A acusação judicial, o julgamento, a decisão política de avançar para a extinção do Serviço de Estrangeiros e Fronteiras, a opinião pública e publicada, a pressão partidária, tudo junto contribuiu para que houvesse uma quase unanimidade na condenação e aceitação das consequências. Quase porque nos vários tribunais por onde o processo já passou, os advogados que defendem os inspetores do SEF disseram sempre que Ihor Homeniuk não morreu por ter sido espancado, nem a fatalidade pode ser atribuída apenas àquelas três pessoas.

Ricardo Sá Fernandes, advogado de um dos inspetores, diz que a verdadeira história ainda está por contar, porque “o que aconteceu neste processo foi que sobre estes três cidadãos carregou a responsabilidade de uma morte, que na nossa avaliação não é deles”.

Enquanto defensor de um dos condenados, Ricardo Sá Fernandes admite “que alguma coisa correu mal nas circunstâncias em que este homem esteve detido à guarda do Estado português. Nós não queremos absolver o Estado português das responsabilidades que tem, e, no que diz respeito ao meu cliente, nas responsabilidades que ele possa ter também".

Mas o que não é verdade, acrescenta, "é aquilo que está vertido na sentença que os condenou, atribuindo-lhes uma responsabilidade - agora já não com a intensão de matar o cidadão ucraniano – mas com todas as outras circunstâncias, de terem agredido e batido, coisas que temos sempre sustentado que não aconteceram”.

Não negando a gravidade do assunto, mas recusando liminarmente que resulte de um comportamento sistémico dentro do Serviço, Acácio Pereira – presidente do Sindicato da Carreira de Investigação e Fiscalização – foi outra das pessoas que sempre se bateu pela clarificação do caso.

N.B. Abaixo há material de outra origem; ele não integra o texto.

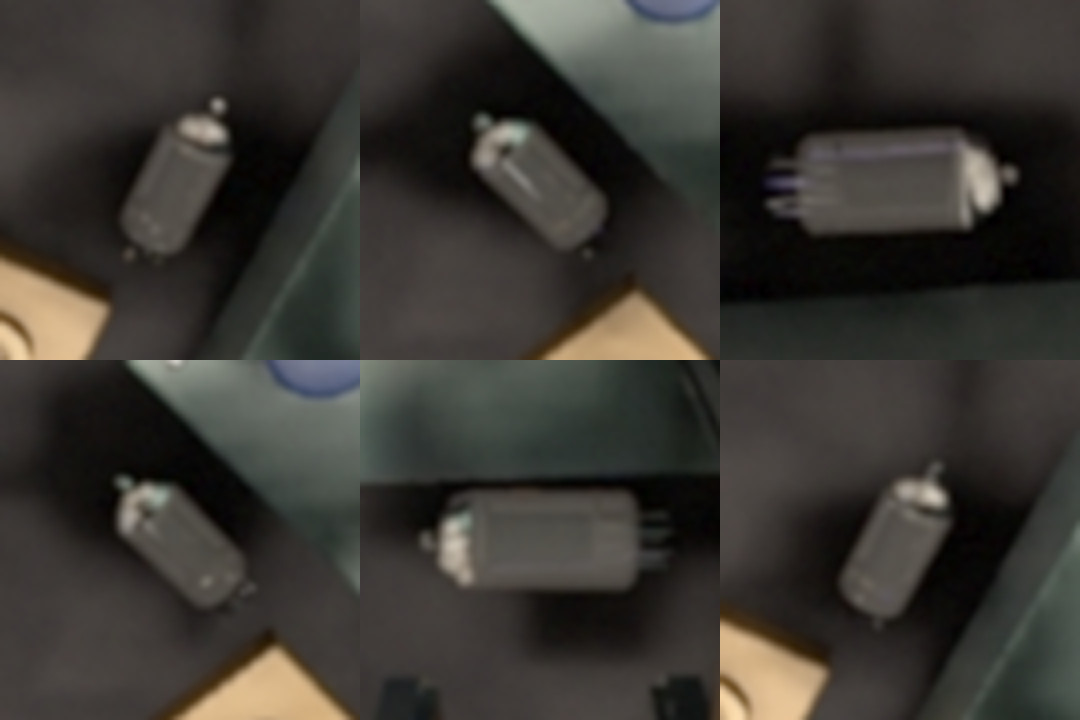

Lamenta que “ninguém tenha tido a coragem de dizer que este foi um caso isolado”, tal como consta do relatório da Inspeção Geral da Administração Interna (IGAI). Uma das versões “foi muito mediatizada e muito repetida, até porque estávamos em confinamento, mas depois não foi dada a mesma importância ao relatório da IGAI que dizia que não era um problema sistémico no SEF”.

Acácio Pereira considera que a IGAI foi pressionada pelo poder político que tentava justificar a extinção do SEF”, e embora tenha produzido um relatório que “não me enche de orgulho, porque isso só acontecia se dissesse que não havia lá nenhuma situação, deixa-me pelo menos satisfeito porque diz que é um caso isolado, e que não é uma situação sistémica”.

Já o penúltimo diretor do SEF, cargo que assumiu precisamente na sequência da restruturação lançada pelo Governo, admite que o caso do aeroporto pode ter precipitado o destino do Serviço, mas não acredita que seja a única explicação.

Fernando Silva considera que “o SEF já era muito contestado, nomeadamente pela falta de resposta ao aumento da dimensão da comunidade estrangeira em Portugal”.

Olhando para trás, Fernando Silva nota que “pelo menos desde 2012 que já havia alguma resistência relativamente à existência do serviço como serviço de segurança que conhecemos”.

Seja como for, apesar de muitas incidências, críticas, duvidas, adiamentos, negociações, até umas eleições antecipadas pelo meio, a restruturação lançada em dezembro de 2020 não teve retrocesso.

E embora a justificação oficial seja outra, é inevitável que este último caso, o da morte do ucraniano Ihor Homeniuk no Aeroporto de Lisboa, fique para sempre associado ao princípio do fim do Serviço de Estrangeiros e Fronteiras.